How the EU plans to regulate AI

The European Parliament wants to divide content generated by artificial intelligence into different risk categories. While some systems could be banned, services like the popular ChatGPT would hardly be affected.

How the EU plans to regulate AI

The European Union is planning to regulate the use of artificial intelligence. On Wednesday, the parliament will discuss a draft law that calls for all AI-generated content to be marked as such and suggests dividing AI applications into different risk categories. 

Should it pass, the law would include plans to ban high-risk systems that analyze and predict people's social behavior and limit the scope of other high-risk systems.

Simple applications, such as the much-discussed text generator ChatGPT, would not be greatly limited.

According to the draft law, companies that want to sell risky AI applications in Europe will have to meet strict requirements and set up risk management for their products.

Data used to train the AI programs will have to be checked, and people who provide data will have to be told what the information is to be used for.

European standards

In April, Italy briefly banned ChatGPT over data protection deficiencies and only lifted the ban after OpenAI, the Californian company behind the AI text generator, made certain changes.
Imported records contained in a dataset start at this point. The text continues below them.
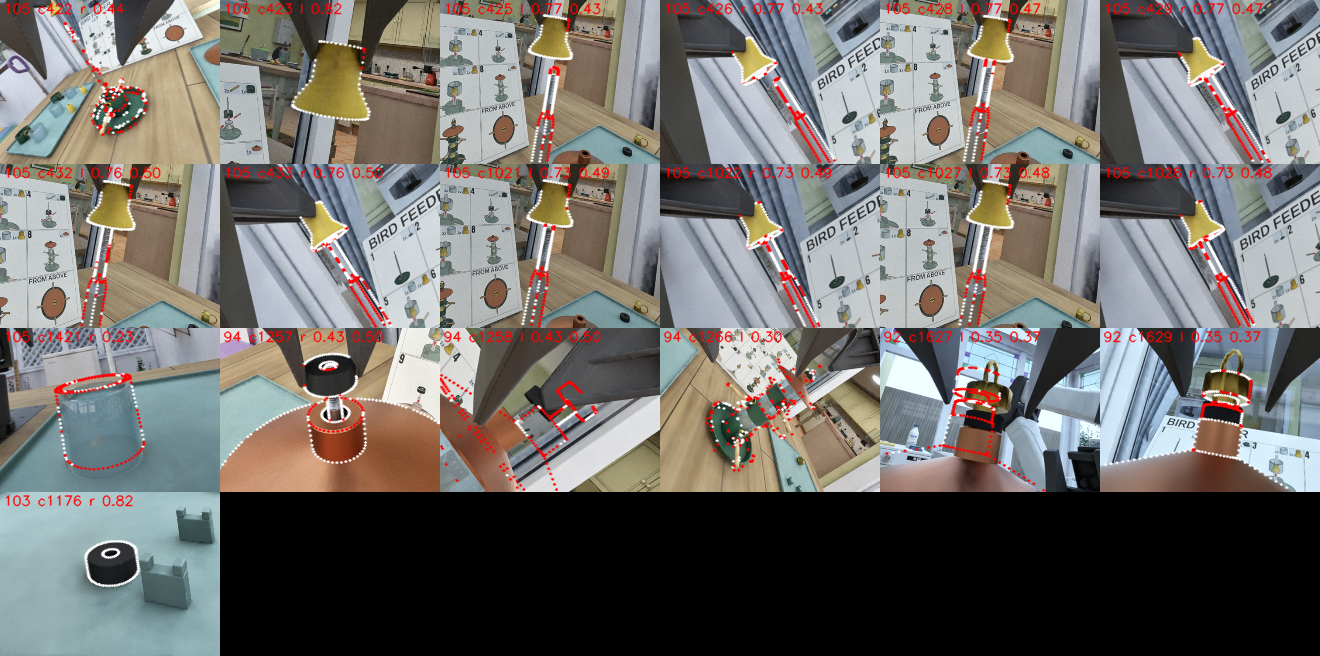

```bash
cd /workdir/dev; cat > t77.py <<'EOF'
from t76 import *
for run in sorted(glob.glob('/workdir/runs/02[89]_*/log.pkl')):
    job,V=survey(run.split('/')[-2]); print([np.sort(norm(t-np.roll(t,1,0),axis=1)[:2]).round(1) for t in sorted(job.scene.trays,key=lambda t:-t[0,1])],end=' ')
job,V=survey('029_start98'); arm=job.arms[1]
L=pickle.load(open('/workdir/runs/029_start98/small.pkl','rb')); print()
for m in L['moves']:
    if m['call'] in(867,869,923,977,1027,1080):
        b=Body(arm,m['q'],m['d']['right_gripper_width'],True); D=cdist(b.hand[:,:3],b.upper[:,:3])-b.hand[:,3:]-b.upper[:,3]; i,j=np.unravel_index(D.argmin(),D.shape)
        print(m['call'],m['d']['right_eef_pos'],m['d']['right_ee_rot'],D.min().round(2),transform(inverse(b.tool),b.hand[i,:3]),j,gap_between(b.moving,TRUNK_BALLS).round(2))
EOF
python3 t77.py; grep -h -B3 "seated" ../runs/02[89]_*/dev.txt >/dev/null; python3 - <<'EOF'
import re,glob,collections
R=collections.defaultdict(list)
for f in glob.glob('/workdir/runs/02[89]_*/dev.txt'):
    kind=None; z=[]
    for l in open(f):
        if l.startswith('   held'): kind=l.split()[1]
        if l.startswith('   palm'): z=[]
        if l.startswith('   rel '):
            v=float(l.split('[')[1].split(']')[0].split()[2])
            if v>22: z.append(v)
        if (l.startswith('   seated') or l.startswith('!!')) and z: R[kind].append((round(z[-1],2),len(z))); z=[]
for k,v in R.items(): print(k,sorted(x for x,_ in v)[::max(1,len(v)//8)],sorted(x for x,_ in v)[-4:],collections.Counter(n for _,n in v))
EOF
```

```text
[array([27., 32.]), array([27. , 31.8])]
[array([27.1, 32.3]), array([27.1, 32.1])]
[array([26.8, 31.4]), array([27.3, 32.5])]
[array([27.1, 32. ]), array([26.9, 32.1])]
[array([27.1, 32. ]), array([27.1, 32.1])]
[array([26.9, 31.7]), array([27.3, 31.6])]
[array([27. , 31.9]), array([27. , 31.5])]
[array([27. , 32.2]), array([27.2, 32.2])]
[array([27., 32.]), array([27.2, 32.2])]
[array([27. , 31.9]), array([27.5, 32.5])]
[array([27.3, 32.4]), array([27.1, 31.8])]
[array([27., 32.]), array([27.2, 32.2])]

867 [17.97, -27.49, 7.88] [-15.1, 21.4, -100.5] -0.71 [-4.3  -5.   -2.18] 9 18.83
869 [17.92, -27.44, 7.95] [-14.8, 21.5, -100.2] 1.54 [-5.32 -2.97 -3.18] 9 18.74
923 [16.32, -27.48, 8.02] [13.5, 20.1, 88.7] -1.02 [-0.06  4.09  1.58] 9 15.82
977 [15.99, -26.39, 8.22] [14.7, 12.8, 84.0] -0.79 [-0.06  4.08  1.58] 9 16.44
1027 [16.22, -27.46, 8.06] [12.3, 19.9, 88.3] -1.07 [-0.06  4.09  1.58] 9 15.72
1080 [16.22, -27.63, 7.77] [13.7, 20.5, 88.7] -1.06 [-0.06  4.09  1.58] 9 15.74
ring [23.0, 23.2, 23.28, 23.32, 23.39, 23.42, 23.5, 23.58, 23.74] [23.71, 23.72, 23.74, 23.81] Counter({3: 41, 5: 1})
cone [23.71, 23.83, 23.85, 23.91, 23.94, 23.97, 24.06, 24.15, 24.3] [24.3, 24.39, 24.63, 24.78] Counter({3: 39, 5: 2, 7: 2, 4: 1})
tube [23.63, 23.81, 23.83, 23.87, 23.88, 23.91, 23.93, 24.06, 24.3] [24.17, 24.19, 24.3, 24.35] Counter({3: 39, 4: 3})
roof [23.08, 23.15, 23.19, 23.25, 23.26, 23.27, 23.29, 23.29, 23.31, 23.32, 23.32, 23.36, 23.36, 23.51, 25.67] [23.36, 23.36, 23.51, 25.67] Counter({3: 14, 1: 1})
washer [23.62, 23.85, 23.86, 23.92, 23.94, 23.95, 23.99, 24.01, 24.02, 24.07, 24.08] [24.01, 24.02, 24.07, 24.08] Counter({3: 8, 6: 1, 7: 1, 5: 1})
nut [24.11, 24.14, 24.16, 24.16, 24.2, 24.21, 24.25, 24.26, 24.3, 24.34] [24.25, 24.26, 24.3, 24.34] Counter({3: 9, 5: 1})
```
During a recent visit to Germany, the head of OpenAI, Sam Altman, warned against overregulation. At one point, he even threatened to pull out of Europe but subsequently withdrew that statement.

Altman now agrees that rules for artificial intelligence are good in principle, but he has called for clarity. But he remains a key figure in the development of AI, and was even received by Chancellor Olaf Scholz in Berlin.

René Repasi, a German member of the European Parliament, is relaxed about the lobbying work being undertaken by OpenAI and its parent company Microsoft. He thinks the European market is far too attractive for AI companies to ignore.

"Anyone who wants to sell their AI here must comply with our standards," said Reparsi, Social Democrat spokesperson for AI issues in the European Parliament.

The US Congress is also trying to enact rules for self-learning machines, and Reparsi said EU lawmakers have been in contact with their US colleagues. "At the end of the day, we want to create meaningful standards and not compete against each other," he told DW.

Warnings 

One of the leading innovators of artificial intelligence, former Google employee Geoffrey Hinton, is among those currently offering dire warnings about the dangers of the technology.

He has argued that AI could soon be more intelligent than the people who created it and that the impact on the labor market could be significant.

Even developers and senior managers at Microsoft and Google have admitted they no longer know exactly how applications with AI work.

Several open letters from various researchers and entrepreneurs, including Twitter head Elon Musk, have suggested different ways to limit AI development.

Can AI read your mind?

The European Union's AI law wouldn't realistically come into force until 2025, as it needs the approval of all 27 member states as well as the parliament.

Given the rapid development of applications like ChatGPT, the technology could well have changed and improved a lot by then, said Axel Voss, an EU lawmaker from Germany. "The development is so fast that a lot of (the regulation) will no longer fit by the time the law actually takes effect," he told DW in April.

Voss has been working on artificial intelligence for the conservative Christian Democratic group in the European Parliament for years and is one of the co-authors of the EU's "Artificial Intelligence Act" draft.

"Actually, we need — for competitive reasons and because we are already lagging behind — more optimism in dealing with AI," he said. "What the majority in the European Parliament seems to be saying suggests they are driven by fears and worries and are trying to be very restrictive."

According to Reparsi, the law on AI should be flexible. The question of what is high-risk or less risky with AI should not be regulated in the actual legal text, but in the appendix, so it can be changed quickly and adapted to technological developments.

The Technical Monitoring Associations in Germany, the Federal Office for Information Security and the Fraunhofer Institute for Intelligent Analysis and Information Systems are considering introducing an "AI certificate," whose applications would have to be certified by independent experts. 

Applications such as a self-driving car or robots used in medical surgery require great trust in AI from the general public, which could be established with such a certificate system.